À partir de la découverte du secret de la plus-value, Marx a pu mettre en évidence inéluctabilité des crises et la contradiction inhérente entre la croissance des forces productives et le système des relations sociales fondé sur le travail salarié et la production des produits, reflétée dans la baisse tendancielle du taux de profit.

Personne d’autre n’a fourni une analyse scientifique des forces motrices de la contradiction explosive entre l’appropriation privée du profit et le caractère socialisé de la production ; qu’il s’agisse de crises financières et économiques désastreuses, ou la dévastation sociale résultant de l’effet des ouragans récents aux États-Unis.

Aucune autre œuvre n’a expliqué pourquoi, devant l’énorme croissance de la productivité du travail, qui pourrait favoriser l’humanité dans son ensemble, les inégalités sociales et les privations augmentent, et l’accumulation se manifeste de plus en plus, comme Marx l’a expliqué, de richesses fabuleuses à un pôle, et la pauvreté, la misère et la dégradation à l’autre.

La bourgeoisie et ses représentants continueront à fulminer contre « Le Capital » et ses conclusions révolutionnaires. Mais les faits sont des choses têtues.

Les travailleurs et les jeunes qui luttent contre le fonctionnement du système capitaliste analysé par Marx trouveront dans Le Capital le guide le plus sûr pour comprendre ce qui les attend, ainsi que la base d’une orientation et d’une perspective scientifiques.

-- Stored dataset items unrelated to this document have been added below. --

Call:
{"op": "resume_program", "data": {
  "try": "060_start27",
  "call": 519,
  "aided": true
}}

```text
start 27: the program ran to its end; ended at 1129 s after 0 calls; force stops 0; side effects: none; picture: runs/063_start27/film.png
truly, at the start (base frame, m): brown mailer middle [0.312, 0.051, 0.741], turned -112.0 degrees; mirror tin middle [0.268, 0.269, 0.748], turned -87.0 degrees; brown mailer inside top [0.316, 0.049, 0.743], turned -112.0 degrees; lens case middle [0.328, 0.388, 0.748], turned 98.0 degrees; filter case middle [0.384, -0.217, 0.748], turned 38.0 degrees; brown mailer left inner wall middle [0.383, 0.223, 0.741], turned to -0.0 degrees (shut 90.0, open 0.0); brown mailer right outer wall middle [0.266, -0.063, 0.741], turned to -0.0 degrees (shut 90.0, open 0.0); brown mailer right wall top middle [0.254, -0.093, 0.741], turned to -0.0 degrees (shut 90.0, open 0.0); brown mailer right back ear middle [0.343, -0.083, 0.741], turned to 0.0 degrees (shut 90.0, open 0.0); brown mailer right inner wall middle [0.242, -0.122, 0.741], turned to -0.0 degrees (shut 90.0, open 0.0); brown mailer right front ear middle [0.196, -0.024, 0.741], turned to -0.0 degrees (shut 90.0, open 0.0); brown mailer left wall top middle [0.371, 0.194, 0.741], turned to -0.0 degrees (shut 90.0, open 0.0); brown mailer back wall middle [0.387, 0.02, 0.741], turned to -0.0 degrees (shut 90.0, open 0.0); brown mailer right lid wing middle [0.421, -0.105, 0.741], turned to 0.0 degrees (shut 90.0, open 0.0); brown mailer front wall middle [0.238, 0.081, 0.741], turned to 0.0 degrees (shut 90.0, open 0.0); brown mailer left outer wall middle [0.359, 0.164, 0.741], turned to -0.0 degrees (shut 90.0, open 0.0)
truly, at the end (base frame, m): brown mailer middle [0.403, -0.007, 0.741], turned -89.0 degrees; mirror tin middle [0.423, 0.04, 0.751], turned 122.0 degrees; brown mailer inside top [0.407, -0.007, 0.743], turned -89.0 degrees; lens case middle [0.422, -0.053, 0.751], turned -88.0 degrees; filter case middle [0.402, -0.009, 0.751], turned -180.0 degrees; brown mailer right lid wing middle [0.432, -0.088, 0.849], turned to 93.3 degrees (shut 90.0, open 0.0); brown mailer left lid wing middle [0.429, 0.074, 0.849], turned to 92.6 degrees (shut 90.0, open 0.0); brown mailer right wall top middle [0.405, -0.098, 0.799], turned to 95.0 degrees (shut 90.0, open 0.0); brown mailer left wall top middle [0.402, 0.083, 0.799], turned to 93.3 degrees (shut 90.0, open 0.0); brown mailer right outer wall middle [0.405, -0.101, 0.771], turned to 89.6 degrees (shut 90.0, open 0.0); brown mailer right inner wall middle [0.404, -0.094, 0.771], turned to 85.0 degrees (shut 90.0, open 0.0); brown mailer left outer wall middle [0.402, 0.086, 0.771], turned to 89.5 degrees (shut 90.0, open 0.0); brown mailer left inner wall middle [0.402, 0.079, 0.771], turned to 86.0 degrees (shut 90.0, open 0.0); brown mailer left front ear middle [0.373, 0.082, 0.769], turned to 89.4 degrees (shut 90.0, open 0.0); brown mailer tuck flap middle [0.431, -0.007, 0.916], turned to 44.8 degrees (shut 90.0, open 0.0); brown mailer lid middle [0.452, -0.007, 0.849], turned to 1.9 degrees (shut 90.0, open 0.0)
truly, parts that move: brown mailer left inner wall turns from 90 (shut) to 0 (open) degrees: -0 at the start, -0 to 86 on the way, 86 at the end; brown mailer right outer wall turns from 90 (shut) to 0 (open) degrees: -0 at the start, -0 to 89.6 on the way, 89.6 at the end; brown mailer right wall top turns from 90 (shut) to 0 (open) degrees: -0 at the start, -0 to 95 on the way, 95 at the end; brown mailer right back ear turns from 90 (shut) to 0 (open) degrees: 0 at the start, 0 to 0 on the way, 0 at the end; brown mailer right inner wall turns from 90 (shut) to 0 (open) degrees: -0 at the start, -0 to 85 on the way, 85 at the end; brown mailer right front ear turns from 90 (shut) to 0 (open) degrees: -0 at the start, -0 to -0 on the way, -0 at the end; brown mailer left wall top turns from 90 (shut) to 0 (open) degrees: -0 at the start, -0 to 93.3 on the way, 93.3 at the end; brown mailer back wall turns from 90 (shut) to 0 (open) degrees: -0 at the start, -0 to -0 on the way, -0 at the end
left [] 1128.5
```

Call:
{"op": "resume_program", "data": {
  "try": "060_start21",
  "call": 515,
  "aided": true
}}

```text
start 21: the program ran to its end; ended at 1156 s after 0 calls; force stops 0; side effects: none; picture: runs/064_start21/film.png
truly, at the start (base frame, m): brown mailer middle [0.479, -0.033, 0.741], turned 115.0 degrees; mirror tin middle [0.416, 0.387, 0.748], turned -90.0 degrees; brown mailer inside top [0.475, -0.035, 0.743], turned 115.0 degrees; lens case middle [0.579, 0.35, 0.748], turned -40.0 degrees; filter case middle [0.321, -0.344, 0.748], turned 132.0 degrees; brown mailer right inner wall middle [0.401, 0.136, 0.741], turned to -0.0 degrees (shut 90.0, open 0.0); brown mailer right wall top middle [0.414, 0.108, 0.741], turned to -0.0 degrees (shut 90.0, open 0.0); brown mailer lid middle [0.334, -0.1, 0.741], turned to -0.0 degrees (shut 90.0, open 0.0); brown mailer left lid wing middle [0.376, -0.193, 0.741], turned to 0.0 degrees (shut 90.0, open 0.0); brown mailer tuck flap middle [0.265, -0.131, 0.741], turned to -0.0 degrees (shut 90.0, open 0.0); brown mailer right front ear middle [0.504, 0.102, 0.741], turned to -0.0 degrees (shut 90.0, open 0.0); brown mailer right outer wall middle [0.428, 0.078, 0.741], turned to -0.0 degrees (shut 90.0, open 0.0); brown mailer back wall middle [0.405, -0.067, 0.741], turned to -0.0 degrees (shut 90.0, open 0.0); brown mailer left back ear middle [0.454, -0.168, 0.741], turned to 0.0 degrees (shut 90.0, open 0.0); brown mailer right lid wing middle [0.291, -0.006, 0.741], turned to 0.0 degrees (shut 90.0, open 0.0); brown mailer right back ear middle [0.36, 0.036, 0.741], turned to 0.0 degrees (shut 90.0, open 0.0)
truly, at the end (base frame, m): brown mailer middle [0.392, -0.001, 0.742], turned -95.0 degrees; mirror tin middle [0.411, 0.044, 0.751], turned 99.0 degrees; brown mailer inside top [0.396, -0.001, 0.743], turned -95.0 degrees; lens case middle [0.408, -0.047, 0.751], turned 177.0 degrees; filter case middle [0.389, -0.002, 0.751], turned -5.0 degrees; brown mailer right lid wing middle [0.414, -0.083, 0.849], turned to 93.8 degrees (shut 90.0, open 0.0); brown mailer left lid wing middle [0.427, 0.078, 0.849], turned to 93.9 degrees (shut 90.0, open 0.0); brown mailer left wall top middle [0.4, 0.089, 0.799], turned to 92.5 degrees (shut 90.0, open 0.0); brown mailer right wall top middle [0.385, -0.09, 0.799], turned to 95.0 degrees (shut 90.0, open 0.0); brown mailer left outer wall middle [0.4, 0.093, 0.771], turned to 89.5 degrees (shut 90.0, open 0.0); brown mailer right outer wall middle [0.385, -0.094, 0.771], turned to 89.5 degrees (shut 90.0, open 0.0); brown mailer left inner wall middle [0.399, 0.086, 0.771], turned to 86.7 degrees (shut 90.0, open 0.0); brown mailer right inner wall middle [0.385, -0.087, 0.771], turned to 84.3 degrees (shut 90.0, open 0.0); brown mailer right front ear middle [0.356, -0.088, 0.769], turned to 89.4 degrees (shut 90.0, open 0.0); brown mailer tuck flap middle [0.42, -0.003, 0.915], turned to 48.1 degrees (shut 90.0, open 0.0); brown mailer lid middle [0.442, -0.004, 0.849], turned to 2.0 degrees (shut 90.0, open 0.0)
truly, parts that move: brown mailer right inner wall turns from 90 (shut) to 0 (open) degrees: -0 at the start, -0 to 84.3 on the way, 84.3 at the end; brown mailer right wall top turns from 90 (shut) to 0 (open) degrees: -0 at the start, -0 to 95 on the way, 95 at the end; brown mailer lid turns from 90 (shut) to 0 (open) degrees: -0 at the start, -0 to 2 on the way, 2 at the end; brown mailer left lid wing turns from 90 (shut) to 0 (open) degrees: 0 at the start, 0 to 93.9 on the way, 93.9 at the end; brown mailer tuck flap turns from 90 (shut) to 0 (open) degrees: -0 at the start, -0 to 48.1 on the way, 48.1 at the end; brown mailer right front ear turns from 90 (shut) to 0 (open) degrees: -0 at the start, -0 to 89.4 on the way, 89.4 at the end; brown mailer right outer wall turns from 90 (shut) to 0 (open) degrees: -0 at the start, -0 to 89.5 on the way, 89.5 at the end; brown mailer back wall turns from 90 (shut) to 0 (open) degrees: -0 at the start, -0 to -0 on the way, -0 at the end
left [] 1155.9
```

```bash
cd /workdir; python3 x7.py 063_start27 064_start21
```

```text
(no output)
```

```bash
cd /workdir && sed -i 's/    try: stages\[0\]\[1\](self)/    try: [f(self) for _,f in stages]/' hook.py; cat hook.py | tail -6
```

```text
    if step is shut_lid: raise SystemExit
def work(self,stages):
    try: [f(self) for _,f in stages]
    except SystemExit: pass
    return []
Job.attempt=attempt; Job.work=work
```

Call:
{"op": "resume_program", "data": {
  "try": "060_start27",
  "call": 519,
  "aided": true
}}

Cependant, l’assimilation d’un tel travail n’est pas facile. Comme Marx lui-même l’a expliqué, il n’y a pas de voie royale vers la science. Il y faut des efforts. Mais les récompenses pour un tel effort sont riches et durables. Ceux qui lisent Le Capital seront armés non seulement d’une compréhension de la source des problèmes immenses et croissants auxquels ils font face, mais en plus ils seront armés d’une perspective sur laquelle ils peuvent fonder leur combat. Ils rencontreront également l’un des chefs-d’œuvre de la littérature mondiale. Personne, à part Shakespeare, n’a contribué autant au développement de la langue.

Par conséquent, que le 150 anniversaire de sa publication soit l’occasion d’une étude renouvelée du Capital, afin de réaliser la perspective qu’elle avance : la création d’une société véritablement humaine fondée sur la propriété commune des moyens de production créés par le travail, dans lequel l’exploitation est consignée au musée et dans laquelle, selon les termes du Manifeste communiste, au lieu de la société bourgeoise avec ses classes et ses antagonismes de classe « nous aurons une association dans laquelle le libre développement de chacun est la condition du libre développement de tous ».